A simpler solution (what I did) is to draw a perpendicular from the base to the point where the circles meet, so y = 5 - x/2. Then the Pythagoras and quadratic method is just the same but there’s only one variable

Choose a coordinate system such that its origin is at the center of the bottom edge of the red square, y and x axes point towards up and to the right respectively. Since the top right corner (x,y) is on the circle we can write (x-r)²+(y-r)²=r² and if that point (and its mirror image on the other circle) would be moved a bit on the circle, it would distort the red square into a rectangle. The only way it will remain square is when y=2x. Substitute y into the equation of the circle and solve for x: (x-r)²+(2x-r)²=r². x²-2rx+r²+4x²-4rx+r²=r². 5x²-6rx+r²=0. Solutions: x=r and x=r/5. Reject the first and the area is A=2xy=4x²=4r²/25=4

I always find the little tricks used to determine side lengths so fun. Good Job!

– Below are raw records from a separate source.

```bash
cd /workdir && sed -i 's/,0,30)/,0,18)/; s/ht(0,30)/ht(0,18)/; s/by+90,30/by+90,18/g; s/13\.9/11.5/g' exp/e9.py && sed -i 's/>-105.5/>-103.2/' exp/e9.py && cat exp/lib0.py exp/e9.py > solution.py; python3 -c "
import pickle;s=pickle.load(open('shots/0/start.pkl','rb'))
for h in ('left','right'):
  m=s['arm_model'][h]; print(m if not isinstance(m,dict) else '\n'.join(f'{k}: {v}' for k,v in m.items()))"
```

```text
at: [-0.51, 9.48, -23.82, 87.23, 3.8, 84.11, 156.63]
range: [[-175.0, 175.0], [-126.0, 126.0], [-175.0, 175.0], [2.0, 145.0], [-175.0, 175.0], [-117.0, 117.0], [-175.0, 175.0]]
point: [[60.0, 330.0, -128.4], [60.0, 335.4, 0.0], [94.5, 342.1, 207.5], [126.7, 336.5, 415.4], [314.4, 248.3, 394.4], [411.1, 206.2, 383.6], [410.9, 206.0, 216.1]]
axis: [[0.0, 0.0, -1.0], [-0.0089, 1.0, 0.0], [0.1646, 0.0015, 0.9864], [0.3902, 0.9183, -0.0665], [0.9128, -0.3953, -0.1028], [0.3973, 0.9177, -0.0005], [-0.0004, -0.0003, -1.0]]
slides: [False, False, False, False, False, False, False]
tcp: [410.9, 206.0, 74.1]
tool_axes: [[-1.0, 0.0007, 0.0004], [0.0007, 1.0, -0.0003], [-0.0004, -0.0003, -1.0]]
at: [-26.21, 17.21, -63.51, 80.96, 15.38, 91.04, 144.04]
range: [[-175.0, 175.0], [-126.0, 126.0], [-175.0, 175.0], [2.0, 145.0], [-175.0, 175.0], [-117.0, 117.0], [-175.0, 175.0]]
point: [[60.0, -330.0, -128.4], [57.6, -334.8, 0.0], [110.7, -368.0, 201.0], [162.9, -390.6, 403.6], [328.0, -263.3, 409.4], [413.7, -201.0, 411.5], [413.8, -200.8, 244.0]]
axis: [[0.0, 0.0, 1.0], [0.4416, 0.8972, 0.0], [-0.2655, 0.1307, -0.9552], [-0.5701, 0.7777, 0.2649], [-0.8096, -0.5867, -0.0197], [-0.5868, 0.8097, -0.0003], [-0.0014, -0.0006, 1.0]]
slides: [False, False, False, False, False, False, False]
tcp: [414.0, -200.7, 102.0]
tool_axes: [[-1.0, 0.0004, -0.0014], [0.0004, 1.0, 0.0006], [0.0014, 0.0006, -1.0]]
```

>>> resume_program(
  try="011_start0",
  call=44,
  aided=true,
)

that was exciting! I no longer have the brain for hard math stuff like this but watching people solve problems like this is very fun thanks for bringing some joy to my night

You reminded me of my childhood. Those were some of the most tensed moment preparing for competitive exams.

I'm 44 years old, Maths was my subject in school and this came in my feed, I watch the whole thing and was genuinely rivetted. Andy you are a gift my friend

Even though I just watched you do it, I still dont know how you did it. I'm slowly starting to understand bits. You're significantly better than any teacher I ever had.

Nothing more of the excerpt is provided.